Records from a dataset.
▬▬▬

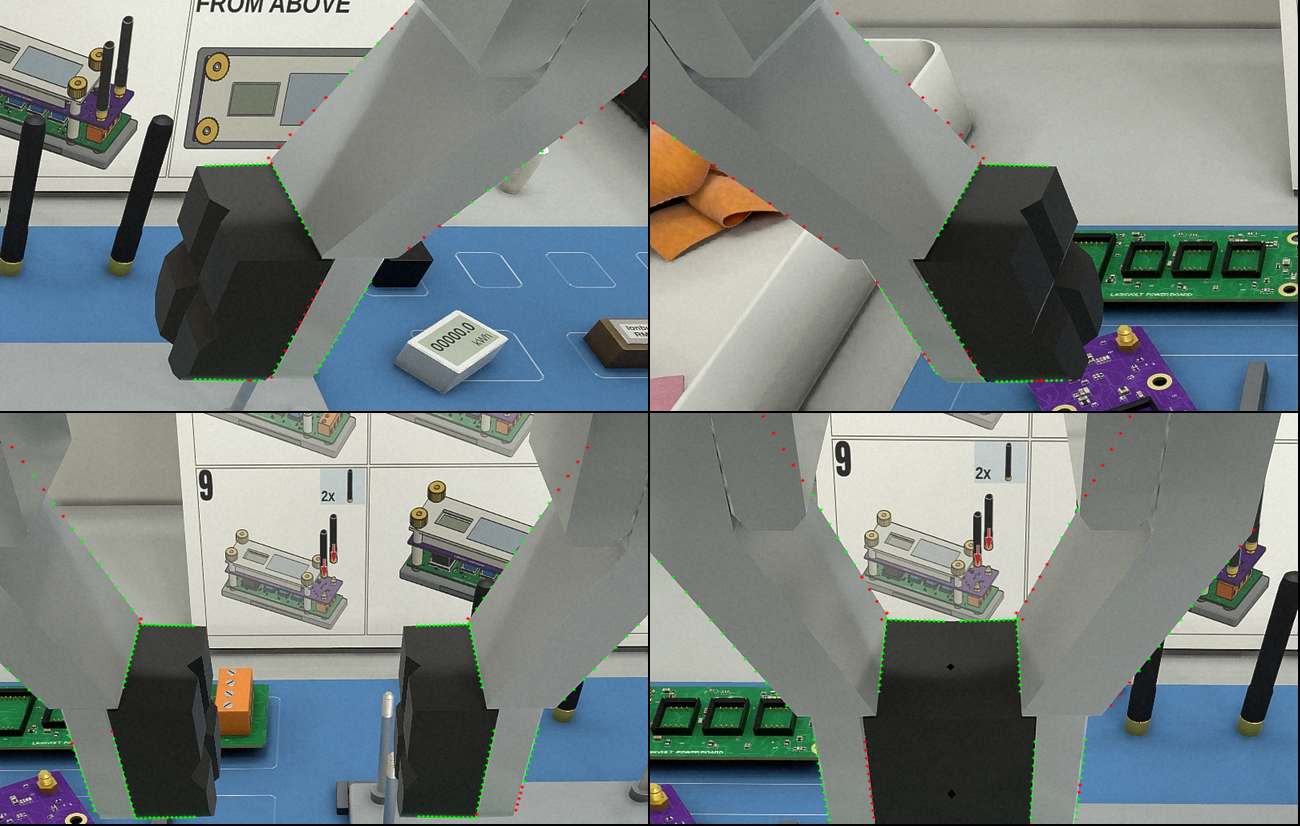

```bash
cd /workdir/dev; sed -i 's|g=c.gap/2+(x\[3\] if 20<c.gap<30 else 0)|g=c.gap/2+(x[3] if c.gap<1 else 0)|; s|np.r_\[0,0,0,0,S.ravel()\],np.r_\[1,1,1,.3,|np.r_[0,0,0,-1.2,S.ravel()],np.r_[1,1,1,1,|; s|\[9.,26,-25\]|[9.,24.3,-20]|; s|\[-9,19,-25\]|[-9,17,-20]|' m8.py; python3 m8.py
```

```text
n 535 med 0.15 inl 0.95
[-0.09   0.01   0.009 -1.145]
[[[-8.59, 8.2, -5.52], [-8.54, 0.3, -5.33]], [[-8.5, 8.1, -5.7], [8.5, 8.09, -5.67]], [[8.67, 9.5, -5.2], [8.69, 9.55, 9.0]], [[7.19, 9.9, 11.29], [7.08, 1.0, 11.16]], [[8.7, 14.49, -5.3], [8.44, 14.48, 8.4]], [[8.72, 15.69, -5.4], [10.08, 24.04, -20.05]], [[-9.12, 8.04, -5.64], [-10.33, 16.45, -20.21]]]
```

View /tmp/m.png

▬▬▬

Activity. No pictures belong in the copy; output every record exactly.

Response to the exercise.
```bash
cd /workdir/dev; sed -i 's|g=c.gap/2+(x\[3\] if 20<c.gap<30 else 0)|g=c.gap/2+(x[3] if c.gap<1 else 0)|; s|np.r_\[0,0,0,0,S.ravel()\],np.r_\[1,1,1,.3,|np.r_[0,0,0,-1.2,S.ravel()],np.r_[1,1,1,1,|; s|\[9.,26,-25\]|[9.,24.3,-20]|; s|\[-9,19,-25\]|[-9,17,-20]|' m8.py; python3 m8.py
```

```text
n 535 med 0.15 inl 0.95
[-0.09   0.01   0.009 -1.145]
[[[-8.59, 8.2, -5.52], [-8.54, 0.3, -5.33]], [[-8.5, 8.1, -5.7], [8.5, 8.09, -5.67]], [[8.67, 9.5, -5.2], [8.69, 9.55, 9.0]], [[7.19, 9.9, 11.29], [7.08, 1.0, 11.16]], [[8.7, 14.49, -5.3], [8.44, 14.48, 8.4]], [[8.72, 15.69, -5.4], [10.08, 24.04, -20.05]], [[-9.12, 8.04, -5.64], [-10.33, 16.45, -20.21]]]
```

View /tmp/m.png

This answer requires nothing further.